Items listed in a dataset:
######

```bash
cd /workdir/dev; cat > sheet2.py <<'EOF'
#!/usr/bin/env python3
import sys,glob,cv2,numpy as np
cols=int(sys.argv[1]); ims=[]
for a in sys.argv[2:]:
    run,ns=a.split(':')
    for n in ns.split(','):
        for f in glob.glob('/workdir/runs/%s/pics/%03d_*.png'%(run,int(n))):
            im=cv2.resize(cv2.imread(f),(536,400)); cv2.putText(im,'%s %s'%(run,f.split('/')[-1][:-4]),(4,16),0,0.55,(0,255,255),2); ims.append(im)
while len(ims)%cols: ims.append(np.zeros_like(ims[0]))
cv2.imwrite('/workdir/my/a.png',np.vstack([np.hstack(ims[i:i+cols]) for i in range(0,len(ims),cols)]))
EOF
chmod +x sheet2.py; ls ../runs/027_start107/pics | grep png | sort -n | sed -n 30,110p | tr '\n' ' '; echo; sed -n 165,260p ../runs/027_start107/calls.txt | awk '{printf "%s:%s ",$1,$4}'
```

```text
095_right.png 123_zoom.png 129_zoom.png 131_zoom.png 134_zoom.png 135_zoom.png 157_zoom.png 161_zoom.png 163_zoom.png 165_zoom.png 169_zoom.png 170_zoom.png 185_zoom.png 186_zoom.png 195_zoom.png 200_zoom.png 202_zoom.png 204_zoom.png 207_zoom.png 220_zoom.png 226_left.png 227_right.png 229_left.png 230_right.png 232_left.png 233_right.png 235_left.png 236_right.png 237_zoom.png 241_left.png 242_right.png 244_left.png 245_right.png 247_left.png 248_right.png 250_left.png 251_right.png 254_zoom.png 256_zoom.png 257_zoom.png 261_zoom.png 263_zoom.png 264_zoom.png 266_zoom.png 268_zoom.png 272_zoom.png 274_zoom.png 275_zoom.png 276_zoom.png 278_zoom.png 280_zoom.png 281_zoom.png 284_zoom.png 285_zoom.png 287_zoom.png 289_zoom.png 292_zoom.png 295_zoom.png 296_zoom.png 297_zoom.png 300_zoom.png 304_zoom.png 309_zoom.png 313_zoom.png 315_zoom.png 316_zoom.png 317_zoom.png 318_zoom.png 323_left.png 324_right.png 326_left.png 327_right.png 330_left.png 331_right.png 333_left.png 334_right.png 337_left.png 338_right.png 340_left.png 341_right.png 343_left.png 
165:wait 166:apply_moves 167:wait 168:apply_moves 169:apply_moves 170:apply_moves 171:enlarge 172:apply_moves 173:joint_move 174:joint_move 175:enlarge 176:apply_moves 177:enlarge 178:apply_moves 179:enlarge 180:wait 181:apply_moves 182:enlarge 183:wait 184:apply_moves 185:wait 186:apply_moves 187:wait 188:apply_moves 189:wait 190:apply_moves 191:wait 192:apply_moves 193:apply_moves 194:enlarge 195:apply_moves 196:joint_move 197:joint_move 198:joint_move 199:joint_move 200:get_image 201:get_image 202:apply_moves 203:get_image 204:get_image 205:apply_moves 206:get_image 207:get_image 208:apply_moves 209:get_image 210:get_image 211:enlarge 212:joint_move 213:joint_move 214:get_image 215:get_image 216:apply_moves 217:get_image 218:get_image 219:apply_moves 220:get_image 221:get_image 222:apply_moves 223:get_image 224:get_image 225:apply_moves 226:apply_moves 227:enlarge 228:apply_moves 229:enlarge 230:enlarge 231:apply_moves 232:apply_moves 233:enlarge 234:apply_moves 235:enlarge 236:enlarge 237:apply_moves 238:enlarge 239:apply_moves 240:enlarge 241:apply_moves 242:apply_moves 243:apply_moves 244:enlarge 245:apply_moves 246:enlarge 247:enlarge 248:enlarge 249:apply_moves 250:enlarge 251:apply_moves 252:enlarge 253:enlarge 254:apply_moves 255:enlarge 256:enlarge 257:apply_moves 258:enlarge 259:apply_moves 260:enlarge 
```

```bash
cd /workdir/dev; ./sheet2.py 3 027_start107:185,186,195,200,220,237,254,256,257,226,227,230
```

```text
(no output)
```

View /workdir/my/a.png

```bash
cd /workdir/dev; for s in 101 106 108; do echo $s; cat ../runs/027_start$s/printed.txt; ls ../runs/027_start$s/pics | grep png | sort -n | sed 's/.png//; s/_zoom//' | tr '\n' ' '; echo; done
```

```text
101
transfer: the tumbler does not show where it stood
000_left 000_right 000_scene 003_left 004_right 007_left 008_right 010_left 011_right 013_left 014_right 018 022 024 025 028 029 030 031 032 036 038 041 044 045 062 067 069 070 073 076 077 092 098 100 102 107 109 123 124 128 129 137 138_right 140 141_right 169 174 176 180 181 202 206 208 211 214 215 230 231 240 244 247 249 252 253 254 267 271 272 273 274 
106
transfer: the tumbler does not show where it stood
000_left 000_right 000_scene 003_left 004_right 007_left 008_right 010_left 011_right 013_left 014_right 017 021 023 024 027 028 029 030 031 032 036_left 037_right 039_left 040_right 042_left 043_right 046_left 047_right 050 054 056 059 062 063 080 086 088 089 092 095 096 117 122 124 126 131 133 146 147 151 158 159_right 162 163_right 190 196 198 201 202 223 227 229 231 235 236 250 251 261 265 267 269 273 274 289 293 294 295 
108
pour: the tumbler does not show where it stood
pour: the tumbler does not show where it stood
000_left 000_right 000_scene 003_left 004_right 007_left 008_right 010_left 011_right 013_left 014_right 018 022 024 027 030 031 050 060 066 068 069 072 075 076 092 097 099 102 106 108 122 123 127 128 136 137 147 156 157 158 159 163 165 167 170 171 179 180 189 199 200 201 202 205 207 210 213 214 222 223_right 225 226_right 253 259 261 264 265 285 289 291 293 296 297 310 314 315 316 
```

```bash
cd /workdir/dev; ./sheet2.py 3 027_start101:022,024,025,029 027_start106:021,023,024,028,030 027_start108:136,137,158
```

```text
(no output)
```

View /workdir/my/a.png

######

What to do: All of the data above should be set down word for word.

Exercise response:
```bash
cd /workdir/dev; cat > sheet2.py <<'EOF'
#!/usr/bin/env python3
import sys,glob,cv2,numpy as np
cols=int(sys.argv[1]); ims=[]
for a in sys.argv[2:]:
    run,ns=a.split(':')
    for n in ns.split(','):
        for f in glob.glob('/workdir/runs/%s/pics/%03d_*.png'%(run,int(n))):
            im=cv2.resize(cv2.imread(f),(536,400)); cv2.putText(im,'%s %s'%(run,f.split('/')[-1][:-4]),(4,16),0,0.55,(0,255,255),2); ims.append(im)
while len(ims)%cols: ims.append(np.zeros_like(ims[0]))
cv2.imwrite('/workdir/my/a.png',np.vstack([np.hstack(ims[i:i+cols]) for i in range(0,len(ims),cols)]))
EOF
chmod +x sheet2.py; ls ../runs/027_start107/pics | grep png | sort -n | sed -n 30,110p | tr '\n' ' '; echo; sed -n 165,260p ../runs/027_start107/calls.txt | awk '{printf "%s:%s ",$1,$4}'
```

```text
095_right.png 123_zoom.png 129_zoom.png 131_zoom.png 134_zoom.png 135_zoom.png 157_zoom.png 161_zoom.png 163_zoom.png 165_zoom.png 169_zoom.png 170_zoom.png 185_zoom.png 186_zoom.png 195_zoom.png 200_zoom.png 202_zoom.png 204_zoom.png 207_zoom.png 220_zoom.png 226_left.png 227_right.png 229_left.png 230_right.png 232_left.png 233_right.png 235_left.png 236_right.png 237_zoom.png 241_left.png 242_right.png 244_left.png 245_right.png 247_left.png 248_right.png 250_left.png 251_right.png 254_zoom.png 256_zoom.png 257_zoom.png 261_zoom.png 263_zoom.png 264_zoom.png 266_zoom.png 268_zoom.png 272_zoom.png 274_zoom.png 275_zoom.png 276_zoom.png 278_zoom.png 280_zoom.png 281_zoom.png 284_zoom.png 285_zoom.png 287_zoom.png 289_zoom.png 292_zoom.png 295_zoom.png 296_zoom.png 297_zoom.png 300_zoom.png 304_zoom.png 309_zoom.png 313_zoom.png 315_zoom.png 316_zoom.png 317_zoom.png 318_zoom.png 323_left.png 324_right.png 326_left.png 327_right.png 330_left.png 331_right.png 333_left.png 334_right.png 337_left.png 338_right.png 340_left.png 341_right.png 343_left.png 
165:wait 166:apply_moves 167:wait 168:apply_moves 169:apply_moves 170:apply_moves 171:enlarge 172:apply_moves 173:joint_move 174:joint_move 175:enlarge 176:apply_moves 177:enlarge 178:apply_moves 179:enlarge 180:wait 181:apply_moves 182:enlarge 183:wait 184:apply_moves 185:wait 186:apply_moves 187:wait 188:apply_moves 189:wait 190:apply_moves 191:wait 192:apply_moves 193:apply_moves 194:enlarge 195:apply_moves 196:joint_move 197:joint_move 198:joint_move 199:joint_move 200:get_image 201:get_image 202:apply_moves 203:get_image 204:get_image 205:apply_moves 206:get_image 207:get_image 208:apply_moves 209:get_image 210:get_image 211:enlarge 212:joint_move 213:joint_move 214:get_image 215:get_image 216:apply_moves 217:get_image 218:get_image 219:apply_moves 220:get_image 221:get_image 222:apply_moves 223:get_image 224:get_image 225:apply_moves 226:apply_moves 227:enlarge 228:apply_moves 229:enlarge 230:enlarge 231:apply_moves 232:apply_moves 233:enlarge 234:apply_moves 235:enlarge 236:enlarge 237:apply_moves 238:enlarge 239:apply_moves 240:enlarge 241:apply_moves 242:apply_moves 243:apply_moves 244:enlarge 245:apply_moves 246:enlarge 247:enlarge 248:enlarge 249:apply_moves 250:enlarge 251:apply_moves 252:enlarge 253:enlarge 254:apply_moves 255:enlarge 256:enlarge 257:apply_moves 258:enlarge 259:apply_moves 260:enlarge 
```

```bash
cd /workdir/dev; ./sheet2.py 3 027_start107:185,186,195,200,220,237,254,256,257,226,227,230
```

```text
(no output)
```

View /workdir/my/a.png

```bash
cd /workdir/dev; for s in 101 106 108; do echo $s; cat ../runs/027_start$s/printed.txt; ls ../runs/027_start$s/pics | grep png | sort -n | sed 's/.png//; s/_zoom//' | tr '\n' ' '; echo; done
```

```text
101
transfer: the tumbler does not show where it stood
000_left 000_right 000_scene 003_left 004_right 007_left 008_right 010_left 011_right 013_left 014_right 018 022 024 025 028 029 030 031 032 036 038 041 044 045 062 067 069 070 073 076 077 092 098 100 102 107 109 123 124 128 129 137 138_right 140 141_right 169 174 176 180 181 202 206 208 211 214 215 230 231 240 244 247 249 252 253 254 267 271 272 273 274 
106
transfer: the tumbler does not show where it stood
000_left 000_right 000_scene 003_left 004_right 007_left 008_right 010_left 011_right 013_left 014_right 017 021 023 024 027 028 029 030 031 032 036_left 037_right 039_left 040_right 042_left 043_right 046_left 047_right 050 054 056 059 062 063 080 086 088 089 092 095 096 117 122 124 126 131 133 146 147 151 158 159_right 162 163_right 190 196 198 201 202 223 227 229 231 235 236 250 251 261 265 267 269 273 274 289 293 294 295 
108
pour: the tumbler does not show where it stood
pour: the tumbler does not show where it stood
000_left 000_right 000_scene 003_left 004_right 007_left 008_right 010_left 011_right 013_left 014_right 018 022 024 027 030 031 050 060 066 068 069 072 075 076 092 097 099 102 106 108 122 123 127 128 136 137 147 156 157 158 159 163 165 167 170 171 179 180 189 199 200 201 202 205 207 210 213 214 222 223_right 225 226_right 253 259 261 264 265 285 289 291 293 296 297 310 314 315 316 
```

```bash
cd /workdir/dev; ./sheet2.py 3 027_start101:022,024,025,029 027_start106:021,023,024,028,030 027_start108:136,137,158
```

```text
(no output)
```

View /workdir/my/a.png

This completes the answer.